Q. Yes, but we are going to make progress now, please, to
page 213. We are now dealing with the assassination,
with
various things on which I appear to have exonerated
Hitler. Beginning with the previous page: "Charles
Sydnor found that I portrayed Hitler not as a monster
but
as a fair-minded statesman of considerable chivalry."
Would you have portrayed Hitler as a
monster,
Professor Evans? Do you think that Hitler should be
portrayed as monster?
A. I think I am summarizing Sydnor there.
Q. Yes, but I am asking you. Do you think that Hitler
should
be portrayed as a monster? In other words, am I to be
criticised for not portraying Hitler as a monster?
A. Well, let us take the full sentence there, not as a
monster but as a fair-minded statesman of considerable
chivalry, who never resorted", and so and so forth:
"Who
. P-185
never resorted to the assassination of foreign
opponents;
who never intended to harm the British Empire and
wanted
peace with Britain after June 1940, and who attacked
the
Soviet Union in 1941 only as a preventative measure."

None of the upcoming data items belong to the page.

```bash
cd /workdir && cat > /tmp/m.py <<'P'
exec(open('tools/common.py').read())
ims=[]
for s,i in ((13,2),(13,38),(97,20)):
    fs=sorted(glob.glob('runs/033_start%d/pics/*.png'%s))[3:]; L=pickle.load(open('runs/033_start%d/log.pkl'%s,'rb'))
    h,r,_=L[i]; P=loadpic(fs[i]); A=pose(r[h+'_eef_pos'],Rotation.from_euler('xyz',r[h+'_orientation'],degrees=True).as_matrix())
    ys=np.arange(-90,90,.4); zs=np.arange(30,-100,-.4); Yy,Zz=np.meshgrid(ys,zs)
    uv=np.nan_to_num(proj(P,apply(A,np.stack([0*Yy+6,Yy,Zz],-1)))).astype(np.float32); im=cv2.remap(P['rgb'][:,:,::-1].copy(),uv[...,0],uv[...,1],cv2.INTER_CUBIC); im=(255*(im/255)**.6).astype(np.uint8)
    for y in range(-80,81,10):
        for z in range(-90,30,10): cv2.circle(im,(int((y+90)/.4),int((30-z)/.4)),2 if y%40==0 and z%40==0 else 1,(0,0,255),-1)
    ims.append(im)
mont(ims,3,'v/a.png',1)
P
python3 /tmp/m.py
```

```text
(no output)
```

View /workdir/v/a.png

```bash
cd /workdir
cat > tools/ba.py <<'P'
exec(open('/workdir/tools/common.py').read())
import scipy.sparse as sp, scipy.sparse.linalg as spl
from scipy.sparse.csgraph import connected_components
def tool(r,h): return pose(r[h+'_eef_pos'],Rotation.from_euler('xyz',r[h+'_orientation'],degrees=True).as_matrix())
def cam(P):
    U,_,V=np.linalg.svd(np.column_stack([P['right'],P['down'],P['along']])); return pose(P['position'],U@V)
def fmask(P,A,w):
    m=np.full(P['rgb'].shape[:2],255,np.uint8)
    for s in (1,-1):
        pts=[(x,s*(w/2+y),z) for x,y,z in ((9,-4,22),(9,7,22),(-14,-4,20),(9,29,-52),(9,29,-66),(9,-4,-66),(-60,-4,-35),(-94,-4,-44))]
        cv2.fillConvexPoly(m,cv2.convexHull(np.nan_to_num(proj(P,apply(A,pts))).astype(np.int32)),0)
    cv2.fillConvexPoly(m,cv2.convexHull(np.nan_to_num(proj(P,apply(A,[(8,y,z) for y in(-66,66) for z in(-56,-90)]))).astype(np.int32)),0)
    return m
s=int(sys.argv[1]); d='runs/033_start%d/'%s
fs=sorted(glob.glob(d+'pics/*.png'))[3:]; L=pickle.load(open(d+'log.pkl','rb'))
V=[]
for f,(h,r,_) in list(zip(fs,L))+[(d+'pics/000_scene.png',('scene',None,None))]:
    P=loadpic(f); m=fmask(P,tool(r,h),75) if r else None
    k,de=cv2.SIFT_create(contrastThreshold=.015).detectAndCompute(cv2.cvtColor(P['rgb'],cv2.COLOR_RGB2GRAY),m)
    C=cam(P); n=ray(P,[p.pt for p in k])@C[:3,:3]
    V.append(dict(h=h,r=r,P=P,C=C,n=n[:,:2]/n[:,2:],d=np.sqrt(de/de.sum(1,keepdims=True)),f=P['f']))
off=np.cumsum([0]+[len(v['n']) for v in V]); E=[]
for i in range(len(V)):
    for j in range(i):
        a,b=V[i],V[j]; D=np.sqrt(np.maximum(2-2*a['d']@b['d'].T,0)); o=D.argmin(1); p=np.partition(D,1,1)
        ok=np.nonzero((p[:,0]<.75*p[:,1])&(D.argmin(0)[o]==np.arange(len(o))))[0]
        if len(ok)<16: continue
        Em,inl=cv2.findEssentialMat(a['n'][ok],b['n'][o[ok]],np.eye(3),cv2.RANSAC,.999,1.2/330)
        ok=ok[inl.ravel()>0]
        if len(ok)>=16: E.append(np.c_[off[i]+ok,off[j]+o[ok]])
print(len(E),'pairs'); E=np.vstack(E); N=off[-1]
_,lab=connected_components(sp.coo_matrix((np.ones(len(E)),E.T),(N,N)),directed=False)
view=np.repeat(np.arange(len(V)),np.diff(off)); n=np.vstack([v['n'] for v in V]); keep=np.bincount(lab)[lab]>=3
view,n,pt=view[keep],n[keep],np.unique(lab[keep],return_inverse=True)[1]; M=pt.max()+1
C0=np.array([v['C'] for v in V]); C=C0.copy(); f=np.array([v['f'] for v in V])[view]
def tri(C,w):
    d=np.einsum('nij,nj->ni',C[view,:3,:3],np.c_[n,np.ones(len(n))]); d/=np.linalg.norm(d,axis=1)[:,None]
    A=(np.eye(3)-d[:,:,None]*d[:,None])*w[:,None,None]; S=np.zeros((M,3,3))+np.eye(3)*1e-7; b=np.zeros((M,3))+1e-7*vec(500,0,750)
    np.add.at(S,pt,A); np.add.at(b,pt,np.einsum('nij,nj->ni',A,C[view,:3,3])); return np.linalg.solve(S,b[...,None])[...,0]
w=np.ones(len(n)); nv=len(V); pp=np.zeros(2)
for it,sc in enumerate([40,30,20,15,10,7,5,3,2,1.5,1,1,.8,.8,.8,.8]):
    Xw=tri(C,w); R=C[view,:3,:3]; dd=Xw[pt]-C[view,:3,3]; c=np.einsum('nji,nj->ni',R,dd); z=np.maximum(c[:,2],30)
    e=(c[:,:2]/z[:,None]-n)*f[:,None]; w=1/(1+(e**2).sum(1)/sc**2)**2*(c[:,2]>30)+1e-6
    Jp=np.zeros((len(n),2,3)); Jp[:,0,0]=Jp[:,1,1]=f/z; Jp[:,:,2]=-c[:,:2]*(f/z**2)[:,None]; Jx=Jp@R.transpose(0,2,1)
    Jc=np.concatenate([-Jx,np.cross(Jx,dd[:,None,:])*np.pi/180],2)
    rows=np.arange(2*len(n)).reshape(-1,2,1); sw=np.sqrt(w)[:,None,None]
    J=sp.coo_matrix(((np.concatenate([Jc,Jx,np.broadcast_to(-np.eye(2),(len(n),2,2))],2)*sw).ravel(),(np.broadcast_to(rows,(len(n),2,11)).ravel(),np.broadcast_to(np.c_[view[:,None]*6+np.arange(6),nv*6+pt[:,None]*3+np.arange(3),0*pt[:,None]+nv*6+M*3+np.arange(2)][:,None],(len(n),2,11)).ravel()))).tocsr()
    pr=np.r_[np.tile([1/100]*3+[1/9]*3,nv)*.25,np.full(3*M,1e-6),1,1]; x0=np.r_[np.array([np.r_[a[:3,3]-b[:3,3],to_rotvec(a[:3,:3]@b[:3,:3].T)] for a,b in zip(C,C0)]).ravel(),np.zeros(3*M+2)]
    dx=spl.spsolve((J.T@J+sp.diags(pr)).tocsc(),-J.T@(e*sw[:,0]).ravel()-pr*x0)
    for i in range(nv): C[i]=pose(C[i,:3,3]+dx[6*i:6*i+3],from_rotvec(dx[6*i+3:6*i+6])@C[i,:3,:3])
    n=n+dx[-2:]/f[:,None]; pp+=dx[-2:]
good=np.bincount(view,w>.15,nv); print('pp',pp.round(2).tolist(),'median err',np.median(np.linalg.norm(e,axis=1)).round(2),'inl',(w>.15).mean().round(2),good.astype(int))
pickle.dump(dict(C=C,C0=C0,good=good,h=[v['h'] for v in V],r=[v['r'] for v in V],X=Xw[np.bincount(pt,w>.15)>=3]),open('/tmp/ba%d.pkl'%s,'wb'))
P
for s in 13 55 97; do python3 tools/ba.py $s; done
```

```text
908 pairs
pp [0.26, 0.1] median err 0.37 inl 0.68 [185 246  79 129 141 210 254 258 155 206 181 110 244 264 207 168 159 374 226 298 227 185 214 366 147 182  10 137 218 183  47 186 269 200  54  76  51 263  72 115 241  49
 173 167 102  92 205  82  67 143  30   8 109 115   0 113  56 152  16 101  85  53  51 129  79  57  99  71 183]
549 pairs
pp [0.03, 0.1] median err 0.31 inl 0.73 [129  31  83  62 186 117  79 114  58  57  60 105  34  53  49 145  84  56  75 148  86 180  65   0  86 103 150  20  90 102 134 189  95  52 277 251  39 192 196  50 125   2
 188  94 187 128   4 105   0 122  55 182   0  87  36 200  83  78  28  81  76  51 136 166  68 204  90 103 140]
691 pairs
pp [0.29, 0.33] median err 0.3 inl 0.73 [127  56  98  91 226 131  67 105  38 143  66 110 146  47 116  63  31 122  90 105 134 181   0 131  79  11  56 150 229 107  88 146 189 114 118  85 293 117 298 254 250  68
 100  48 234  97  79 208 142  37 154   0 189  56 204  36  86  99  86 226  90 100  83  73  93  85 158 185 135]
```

This is Sydnor. This is in a section in which I am
commenting and begins in the middle of page 210. I am
recounting a number of authors who have considered
that
your position is extremely favourable to Hitler. I
think
here again I am trying to -- I am in a slight
difficulty
that I am quoting the views of other authors -- I am
trying to establish that it is not merely a quirk of
Professor Lipstadt that she says that you are an
admirer
of Hitler, because this is a view that has been
adopted by
a number of other writers. If you want me to say
whether
Hitler was a monster or not ----
Q. That was the question.
A. --- if you want to put in those terms, yes, he was a
monster.
Q. Yes, he was a monster.
A. It is undeniable.
Q. We now turn the page, the specific allegations are
that
I said that he never resorted to the assassination of
foreign opponents. Is that correct? Is that a true
statement?
A. This is what Sydnor says, how Sydnor says you portray
Hitler. He is not ----
. P-186
Q. But you have quoted him.
A. Yes, I am quoting him.
Q. Can I ask you on the basis of your knowledge as an
historian of that period ----
A. I am not quoting Sydnor as saying that all these
things
are entirely wrong.
MR JUSTICE GRAY: That is where we get into difficulties,
is it
not?
A. Yes.
MR JUSTICE GRAY: What we want to concentrate on, Mr
Irving,
I think is really where Professor Evans states his own
views.
MR IRVING: Rather than the views of other people about
views
of other people.
MR JUSTICE GRAY: Rather than the views of other people.
MR IRVING: Yes.
MR JUSTICE GRAY: It is not your fault that you pick up
these
references to other historians because they are there
to
be picked up, but what is going to help me is when you
tackle Professor Evans about his views about your
portraying Hitler in a favourable light rather than
more
accurately.
MR IRVING: Yes. On the facing page -- I will try to move
forward and your Lordship will appreciate that I am
abandoning good points there. I am doing it willingly
in
the cause of making court progress.
. P-187
MR JUSTICE GRAY: Yes. I have tried to say that I understand
why you are being distracted, as it were, by these
references to other historians. That is not your fault.